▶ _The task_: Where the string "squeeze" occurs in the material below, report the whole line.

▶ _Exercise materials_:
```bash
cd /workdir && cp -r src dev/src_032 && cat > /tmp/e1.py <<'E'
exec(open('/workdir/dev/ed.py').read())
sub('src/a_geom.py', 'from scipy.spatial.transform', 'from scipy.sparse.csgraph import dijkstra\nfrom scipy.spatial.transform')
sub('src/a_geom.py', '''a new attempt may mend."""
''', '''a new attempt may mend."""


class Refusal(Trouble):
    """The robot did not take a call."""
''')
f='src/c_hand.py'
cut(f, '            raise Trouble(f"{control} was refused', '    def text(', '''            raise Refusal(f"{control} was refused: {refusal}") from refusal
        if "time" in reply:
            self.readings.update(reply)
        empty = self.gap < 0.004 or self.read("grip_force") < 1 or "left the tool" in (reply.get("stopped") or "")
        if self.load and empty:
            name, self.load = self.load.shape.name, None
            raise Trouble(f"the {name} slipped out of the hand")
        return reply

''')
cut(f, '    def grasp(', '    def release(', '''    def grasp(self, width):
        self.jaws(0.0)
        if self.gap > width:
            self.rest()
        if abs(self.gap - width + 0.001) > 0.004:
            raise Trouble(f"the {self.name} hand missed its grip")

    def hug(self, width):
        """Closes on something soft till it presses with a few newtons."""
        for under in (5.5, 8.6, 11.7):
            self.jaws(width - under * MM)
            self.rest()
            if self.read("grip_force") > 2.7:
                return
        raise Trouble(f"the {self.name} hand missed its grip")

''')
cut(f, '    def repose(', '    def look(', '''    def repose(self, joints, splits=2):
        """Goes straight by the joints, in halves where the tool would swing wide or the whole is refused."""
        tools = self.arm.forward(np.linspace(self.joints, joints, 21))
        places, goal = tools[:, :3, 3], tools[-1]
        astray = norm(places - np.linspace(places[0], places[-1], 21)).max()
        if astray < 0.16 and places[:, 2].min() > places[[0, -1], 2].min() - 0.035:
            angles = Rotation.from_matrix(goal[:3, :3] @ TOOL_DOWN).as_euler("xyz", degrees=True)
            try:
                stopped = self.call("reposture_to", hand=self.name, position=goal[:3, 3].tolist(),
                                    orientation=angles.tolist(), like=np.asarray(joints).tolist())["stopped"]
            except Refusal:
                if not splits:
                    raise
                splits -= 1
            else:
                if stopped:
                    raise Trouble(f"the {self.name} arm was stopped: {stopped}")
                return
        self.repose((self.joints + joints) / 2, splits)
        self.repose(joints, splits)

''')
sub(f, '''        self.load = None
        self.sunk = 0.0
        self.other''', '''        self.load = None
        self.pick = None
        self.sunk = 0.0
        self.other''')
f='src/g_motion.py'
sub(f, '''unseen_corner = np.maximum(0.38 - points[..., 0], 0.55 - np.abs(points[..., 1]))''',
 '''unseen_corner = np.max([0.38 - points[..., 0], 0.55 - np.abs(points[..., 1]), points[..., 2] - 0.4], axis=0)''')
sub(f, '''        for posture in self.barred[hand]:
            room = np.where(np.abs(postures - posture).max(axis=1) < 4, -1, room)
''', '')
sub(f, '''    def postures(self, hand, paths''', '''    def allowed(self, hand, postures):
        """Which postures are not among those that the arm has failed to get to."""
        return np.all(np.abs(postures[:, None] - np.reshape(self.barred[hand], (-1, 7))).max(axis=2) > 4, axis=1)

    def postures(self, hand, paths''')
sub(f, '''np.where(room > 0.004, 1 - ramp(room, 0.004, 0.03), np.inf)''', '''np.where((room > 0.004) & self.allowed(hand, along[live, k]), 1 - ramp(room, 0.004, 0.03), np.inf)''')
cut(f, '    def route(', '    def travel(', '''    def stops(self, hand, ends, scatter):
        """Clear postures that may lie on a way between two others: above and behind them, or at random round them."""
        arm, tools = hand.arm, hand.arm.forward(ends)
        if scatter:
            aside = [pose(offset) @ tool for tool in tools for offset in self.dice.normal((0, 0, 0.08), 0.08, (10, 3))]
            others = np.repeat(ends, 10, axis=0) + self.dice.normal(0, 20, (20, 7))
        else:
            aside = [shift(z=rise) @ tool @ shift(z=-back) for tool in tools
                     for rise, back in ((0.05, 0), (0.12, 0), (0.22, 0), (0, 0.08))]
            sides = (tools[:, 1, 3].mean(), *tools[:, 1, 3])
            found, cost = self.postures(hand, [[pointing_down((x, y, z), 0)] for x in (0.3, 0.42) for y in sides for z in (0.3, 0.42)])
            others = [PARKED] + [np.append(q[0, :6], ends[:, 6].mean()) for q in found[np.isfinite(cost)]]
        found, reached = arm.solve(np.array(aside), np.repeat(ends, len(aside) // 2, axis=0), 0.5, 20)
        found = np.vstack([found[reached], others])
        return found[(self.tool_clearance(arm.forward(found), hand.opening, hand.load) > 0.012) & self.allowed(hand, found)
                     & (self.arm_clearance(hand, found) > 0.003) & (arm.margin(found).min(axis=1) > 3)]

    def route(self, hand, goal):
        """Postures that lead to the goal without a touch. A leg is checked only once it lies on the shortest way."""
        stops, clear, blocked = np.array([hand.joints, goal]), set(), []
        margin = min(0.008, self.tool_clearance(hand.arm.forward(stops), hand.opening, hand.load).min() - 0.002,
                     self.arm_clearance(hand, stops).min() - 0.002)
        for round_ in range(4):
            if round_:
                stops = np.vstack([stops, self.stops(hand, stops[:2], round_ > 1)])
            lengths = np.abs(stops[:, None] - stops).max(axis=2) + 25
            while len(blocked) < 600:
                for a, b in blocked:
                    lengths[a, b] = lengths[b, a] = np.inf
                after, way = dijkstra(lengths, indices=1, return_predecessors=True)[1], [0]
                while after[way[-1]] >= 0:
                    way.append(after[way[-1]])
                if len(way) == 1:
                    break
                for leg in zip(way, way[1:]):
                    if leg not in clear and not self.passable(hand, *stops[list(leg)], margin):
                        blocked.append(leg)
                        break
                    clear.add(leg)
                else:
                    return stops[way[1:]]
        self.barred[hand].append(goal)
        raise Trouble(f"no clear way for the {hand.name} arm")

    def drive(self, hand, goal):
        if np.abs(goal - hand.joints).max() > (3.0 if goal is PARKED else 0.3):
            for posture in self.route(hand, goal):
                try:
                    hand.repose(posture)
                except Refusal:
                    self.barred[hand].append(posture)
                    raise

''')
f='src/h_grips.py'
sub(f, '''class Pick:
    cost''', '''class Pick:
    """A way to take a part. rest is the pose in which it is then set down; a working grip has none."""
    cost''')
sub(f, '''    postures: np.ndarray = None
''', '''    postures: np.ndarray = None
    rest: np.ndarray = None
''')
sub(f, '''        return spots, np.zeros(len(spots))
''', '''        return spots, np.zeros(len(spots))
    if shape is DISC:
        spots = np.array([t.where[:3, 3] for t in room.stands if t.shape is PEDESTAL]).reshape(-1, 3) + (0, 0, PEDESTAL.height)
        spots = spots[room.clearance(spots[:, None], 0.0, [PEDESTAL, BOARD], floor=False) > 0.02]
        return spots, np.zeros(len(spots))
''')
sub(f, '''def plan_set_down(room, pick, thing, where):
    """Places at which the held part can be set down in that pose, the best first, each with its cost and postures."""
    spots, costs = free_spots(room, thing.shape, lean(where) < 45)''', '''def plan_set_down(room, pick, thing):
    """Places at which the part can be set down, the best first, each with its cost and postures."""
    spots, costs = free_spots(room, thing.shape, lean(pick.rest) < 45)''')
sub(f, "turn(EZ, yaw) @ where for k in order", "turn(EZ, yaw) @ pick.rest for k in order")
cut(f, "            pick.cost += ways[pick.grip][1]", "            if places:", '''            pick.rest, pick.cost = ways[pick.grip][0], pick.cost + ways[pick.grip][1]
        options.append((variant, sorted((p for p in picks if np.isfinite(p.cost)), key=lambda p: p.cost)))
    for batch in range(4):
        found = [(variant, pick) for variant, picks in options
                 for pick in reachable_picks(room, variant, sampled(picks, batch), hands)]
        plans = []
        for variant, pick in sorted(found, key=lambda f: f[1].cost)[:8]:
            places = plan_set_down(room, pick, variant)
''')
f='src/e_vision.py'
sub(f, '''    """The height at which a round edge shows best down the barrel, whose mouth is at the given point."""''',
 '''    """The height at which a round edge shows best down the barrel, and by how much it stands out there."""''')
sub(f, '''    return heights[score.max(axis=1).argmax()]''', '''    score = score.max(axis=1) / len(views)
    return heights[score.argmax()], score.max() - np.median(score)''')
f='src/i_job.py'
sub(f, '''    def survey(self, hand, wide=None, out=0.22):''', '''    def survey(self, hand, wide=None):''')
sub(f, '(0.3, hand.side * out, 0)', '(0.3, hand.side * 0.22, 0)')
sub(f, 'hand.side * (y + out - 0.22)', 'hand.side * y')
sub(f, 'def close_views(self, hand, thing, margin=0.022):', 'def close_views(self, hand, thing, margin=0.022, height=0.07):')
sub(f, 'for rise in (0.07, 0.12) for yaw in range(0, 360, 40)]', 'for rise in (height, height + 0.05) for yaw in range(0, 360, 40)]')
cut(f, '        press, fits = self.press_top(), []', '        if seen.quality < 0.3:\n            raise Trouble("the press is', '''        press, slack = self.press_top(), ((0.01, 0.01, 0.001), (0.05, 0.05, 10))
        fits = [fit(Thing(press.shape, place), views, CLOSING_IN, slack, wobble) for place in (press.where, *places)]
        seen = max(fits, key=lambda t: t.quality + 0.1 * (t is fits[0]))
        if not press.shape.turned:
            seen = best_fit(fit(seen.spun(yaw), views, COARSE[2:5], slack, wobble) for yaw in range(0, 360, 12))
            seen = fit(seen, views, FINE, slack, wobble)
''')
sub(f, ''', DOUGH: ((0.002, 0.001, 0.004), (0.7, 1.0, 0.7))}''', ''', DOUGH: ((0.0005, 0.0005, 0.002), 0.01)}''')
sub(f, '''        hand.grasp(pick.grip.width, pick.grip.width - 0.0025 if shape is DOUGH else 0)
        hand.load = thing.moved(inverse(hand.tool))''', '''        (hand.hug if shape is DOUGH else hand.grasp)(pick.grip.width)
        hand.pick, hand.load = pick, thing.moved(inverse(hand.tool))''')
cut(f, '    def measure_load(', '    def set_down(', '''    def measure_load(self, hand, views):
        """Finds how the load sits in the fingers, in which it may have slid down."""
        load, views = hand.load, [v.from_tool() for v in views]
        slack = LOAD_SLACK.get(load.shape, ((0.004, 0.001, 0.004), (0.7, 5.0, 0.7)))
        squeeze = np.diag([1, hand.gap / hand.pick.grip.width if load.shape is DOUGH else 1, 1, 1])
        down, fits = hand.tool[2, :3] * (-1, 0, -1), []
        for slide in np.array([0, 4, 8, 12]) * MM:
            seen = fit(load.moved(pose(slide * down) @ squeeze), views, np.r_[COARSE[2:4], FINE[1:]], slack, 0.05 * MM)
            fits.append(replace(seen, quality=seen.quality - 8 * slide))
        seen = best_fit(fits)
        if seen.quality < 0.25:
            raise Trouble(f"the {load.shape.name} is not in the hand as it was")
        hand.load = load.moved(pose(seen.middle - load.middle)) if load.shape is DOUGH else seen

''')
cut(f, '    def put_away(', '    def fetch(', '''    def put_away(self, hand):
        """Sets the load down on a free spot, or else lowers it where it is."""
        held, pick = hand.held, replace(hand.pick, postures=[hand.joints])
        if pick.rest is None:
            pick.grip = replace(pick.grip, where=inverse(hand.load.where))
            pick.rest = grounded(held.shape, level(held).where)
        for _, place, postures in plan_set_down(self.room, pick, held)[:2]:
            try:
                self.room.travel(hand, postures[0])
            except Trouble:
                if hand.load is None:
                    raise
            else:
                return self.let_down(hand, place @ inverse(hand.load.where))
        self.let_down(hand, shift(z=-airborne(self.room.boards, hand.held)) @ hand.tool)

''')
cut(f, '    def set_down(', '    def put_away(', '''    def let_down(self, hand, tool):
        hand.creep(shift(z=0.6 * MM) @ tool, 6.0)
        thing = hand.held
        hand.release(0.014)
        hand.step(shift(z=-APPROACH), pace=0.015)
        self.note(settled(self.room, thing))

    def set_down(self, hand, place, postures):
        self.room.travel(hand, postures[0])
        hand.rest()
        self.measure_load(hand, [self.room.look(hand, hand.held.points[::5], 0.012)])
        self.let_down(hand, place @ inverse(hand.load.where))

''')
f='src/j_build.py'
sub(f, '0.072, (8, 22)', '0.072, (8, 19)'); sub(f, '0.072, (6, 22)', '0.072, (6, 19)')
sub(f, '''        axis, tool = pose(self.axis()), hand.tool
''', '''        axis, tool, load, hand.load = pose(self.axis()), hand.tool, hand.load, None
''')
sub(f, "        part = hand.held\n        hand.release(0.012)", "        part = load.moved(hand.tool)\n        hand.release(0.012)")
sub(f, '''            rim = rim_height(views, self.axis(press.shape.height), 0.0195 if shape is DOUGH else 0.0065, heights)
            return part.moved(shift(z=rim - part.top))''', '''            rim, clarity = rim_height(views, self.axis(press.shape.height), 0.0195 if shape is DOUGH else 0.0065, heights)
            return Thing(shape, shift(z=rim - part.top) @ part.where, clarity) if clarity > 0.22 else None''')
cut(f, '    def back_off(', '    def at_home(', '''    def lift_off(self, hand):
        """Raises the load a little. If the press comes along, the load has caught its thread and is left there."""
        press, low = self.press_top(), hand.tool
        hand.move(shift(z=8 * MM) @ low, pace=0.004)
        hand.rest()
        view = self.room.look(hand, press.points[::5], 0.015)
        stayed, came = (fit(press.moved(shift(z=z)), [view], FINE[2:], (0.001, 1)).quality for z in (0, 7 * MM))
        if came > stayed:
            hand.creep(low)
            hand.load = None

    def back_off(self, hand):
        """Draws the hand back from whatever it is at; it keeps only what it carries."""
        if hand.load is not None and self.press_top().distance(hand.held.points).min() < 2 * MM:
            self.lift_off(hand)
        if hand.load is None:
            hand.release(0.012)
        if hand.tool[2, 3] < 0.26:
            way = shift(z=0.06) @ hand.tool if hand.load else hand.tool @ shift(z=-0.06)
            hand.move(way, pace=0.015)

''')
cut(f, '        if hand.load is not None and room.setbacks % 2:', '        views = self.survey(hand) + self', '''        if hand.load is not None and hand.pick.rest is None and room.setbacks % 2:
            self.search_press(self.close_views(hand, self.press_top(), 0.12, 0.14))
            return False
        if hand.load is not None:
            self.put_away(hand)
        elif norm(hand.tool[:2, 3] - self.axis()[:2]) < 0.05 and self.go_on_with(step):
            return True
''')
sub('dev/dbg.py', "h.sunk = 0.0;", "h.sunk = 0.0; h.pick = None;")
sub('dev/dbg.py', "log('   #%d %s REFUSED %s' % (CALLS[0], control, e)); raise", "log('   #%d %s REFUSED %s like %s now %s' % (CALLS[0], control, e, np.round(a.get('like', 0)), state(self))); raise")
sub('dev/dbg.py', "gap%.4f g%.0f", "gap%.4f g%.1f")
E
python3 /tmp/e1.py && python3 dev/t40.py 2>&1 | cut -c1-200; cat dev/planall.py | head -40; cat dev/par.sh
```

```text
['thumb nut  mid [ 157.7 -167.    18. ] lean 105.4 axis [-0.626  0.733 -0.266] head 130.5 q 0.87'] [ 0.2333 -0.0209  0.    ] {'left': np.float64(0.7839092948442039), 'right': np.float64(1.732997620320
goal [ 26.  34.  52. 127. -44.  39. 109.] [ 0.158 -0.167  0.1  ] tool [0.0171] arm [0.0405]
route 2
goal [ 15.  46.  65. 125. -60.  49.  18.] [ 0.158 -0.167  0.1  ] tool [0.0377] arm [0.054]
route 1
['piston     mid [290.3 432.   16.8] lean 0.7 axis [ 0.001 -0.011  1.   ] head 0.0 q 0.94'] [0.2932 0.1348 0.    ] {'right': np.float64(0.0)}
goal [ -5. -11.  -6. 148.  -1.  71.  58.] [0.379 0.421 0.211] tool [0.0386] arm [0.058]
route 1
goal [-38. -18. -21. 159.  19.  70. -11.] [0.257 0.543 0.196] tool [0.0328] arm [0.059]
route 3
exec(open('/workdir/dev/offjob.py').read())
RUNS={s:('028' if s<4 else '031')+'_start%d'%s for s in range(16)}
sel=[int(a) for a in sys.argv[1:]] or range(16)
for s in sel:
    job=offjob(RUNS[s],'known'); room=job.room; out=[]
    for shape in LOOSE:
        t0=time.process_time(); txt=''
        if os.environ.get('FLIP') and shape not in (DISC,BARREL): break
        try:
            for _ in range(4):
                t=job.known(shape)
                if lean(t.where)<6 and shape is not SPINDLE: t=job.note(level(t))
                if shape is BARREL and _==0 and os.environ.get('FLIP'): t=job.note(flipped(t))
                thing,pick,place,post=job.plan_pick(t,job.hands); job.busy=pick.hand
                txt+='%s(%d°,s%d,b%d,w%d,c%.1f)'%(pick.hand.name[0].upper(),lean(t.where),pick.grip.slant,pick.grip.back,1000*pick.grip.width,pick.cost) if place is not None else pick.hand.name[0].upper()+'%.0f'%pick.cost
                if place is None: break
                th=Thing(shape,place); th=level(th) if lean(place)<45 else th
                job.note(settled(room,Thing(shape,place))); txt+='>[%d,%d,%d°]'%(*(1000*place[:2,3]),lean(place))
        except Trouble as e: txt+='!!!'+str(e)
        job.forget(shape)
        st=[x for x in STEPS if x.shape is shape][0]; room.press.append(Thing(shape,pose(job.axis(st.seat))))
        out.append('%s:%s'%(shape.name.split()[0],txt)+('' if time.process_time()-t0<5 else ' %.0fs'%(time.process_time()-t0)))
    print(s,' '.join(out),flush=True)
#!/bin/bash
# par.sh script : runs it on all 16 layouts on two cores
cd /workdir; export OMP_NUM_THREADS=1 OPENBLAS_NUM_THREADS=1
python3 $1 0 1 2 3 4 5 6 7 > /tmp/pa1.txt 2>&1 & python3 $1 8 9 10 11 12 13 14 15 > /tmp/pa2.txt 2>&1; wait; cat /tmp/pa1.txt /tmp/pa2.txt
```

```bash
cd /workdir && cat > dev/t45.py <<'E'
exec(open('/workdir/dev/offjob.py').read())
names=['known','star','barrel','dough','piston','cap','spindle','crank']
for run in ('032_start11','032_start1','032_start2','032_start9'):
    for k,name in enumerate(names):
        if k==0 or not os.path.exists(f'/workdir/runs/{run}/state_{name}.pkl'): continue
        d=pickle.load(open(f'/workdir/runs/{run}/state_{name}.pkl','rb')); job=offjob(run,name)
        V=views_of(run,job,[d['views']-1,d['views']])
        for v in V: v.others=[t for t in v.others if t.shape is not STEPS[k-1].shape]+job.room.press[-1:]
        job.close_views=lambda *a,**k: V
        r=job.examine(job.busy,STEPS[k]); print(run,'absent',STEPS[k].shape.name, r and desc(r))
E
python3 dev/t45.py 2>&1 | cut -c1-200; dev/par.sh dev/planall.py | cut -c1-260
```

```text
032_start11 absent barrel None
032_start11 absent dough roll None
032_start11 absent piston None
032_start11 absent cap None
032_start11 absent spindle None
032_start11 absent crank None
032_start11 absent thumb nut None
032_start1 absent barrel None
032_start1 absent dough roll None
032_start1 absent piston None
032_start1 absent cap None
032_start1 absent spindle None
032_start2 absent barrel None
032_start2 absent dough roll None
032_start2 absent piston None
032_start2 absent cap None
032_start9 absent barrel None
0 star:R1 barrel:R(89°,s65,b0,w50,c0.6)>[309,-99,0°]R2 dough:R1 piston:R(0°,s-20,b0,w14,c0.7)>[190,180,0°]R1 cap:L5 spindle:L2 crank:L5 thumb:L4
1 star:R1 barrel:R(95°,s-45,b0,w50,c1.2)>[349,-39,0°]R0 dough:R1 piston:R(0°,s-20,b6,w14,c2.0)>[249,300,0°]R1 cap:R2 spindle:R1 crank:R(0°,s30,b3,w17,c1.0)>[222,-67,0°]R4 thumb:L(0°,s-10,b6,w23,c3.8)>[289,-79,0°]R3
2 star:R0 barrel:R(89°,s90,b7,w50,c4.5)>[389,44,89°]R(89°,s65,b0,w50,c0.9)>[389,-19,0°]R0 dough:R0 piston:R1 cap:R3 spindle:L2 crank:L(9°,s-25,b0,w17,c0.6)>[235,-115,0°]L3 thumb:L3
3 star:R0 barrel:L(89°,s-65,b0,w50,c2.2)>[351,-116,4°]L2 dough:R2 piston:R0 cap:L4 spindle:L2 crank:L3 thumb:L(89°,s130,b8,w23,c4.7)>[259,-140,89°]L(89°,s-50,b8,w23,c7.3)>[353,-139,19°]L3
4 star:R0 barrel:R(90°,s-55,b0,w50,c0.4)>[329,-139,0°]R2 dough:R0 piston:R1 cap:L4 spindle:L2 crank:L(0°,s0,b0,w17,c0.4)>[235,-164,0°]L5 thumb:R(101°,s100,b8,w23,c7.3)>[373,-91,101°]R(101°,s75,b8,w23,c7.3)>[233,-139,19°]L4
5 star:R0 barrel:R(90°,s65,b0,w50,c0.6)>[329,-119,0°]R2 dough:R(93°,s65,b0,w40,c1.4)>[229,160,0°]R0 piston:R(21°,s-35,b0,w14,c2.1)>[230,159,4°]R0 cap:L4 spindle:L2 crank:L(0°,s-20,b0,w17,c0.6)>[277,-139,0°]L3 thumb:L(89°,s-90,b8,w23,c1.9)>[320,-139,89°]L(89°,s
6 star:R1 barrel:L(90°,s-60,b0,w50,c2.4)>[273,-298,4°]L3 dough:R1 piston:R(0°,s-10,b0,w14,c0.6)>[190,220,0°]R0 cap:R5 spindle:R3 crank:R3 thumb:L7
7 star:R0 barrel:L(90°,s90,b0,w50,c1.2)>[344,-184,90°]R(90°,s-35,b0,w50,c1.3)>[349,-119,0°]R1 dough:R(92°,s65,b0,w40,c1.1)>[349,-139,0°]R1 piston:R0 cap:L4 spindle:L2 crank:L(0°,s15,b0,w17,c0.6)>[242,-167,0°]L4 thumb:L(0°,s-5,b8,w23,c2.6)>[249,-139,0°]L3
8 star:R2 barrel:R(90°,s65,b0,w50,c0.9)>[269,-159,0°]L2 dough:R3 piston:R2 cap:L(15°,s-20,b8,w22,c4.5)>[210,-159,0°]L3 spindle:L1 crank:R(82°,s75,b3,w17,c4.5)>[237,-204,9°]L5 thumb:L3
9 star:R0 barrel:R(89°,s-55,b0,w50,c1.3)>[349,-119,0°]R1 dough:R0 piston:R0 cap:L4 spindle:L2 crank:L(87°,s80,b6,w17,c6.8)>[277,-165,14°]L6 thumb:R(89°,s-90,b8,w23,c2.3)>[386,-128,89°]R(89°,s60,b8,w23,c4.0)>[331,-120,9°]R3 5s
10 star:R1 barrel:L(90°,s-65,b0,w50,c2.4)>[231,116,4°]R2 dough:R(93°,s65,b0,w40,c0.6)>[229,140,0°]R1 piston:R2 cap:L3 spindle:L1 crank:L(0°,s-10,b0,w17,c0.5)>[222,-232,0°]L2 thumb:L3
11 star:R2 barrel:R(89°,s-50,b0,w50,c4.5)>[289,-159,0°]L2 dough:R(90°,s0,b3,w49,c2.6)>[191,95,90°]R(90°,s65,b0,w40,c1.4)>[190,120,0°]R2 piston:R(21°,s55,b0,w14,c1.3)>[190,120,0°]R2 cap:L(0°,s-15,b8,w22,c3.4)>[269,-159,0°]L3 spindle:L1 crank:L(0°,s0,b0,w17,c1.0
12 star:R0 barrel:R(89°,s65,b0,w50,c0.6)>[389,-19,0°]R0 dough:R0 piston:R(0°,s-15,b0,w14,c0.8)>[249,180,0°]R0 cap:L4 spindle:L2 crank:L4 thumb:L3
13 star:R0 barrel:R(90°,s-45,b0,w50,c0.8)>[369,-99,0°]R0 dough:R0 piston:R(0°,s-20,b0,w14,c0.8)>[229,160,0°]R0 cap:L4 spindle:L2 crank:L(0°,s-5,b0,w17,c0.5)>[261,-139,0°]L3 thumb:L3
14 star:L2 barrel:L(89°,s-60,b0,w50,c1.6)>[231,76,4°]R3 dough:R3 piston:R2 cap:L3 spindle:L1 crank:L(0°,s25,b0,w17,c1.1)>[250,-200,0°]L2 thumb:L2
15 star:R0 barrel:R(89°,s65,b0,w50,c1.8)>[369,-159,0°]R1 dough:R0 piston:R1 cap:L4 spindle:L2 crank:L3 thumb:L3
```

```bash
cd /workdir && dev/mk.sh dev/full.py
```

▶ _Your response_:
        squeeze = np.diag([1, hand.gap / hand.pick.grip.width if load.shape is DOUGH else 1, 1, 1])
            seen = fit(load.moved(pose(slide * down) @ squeeze), views, np.r_[COARSE[2:4], FINE[1:]], slack, 0.05 * MM)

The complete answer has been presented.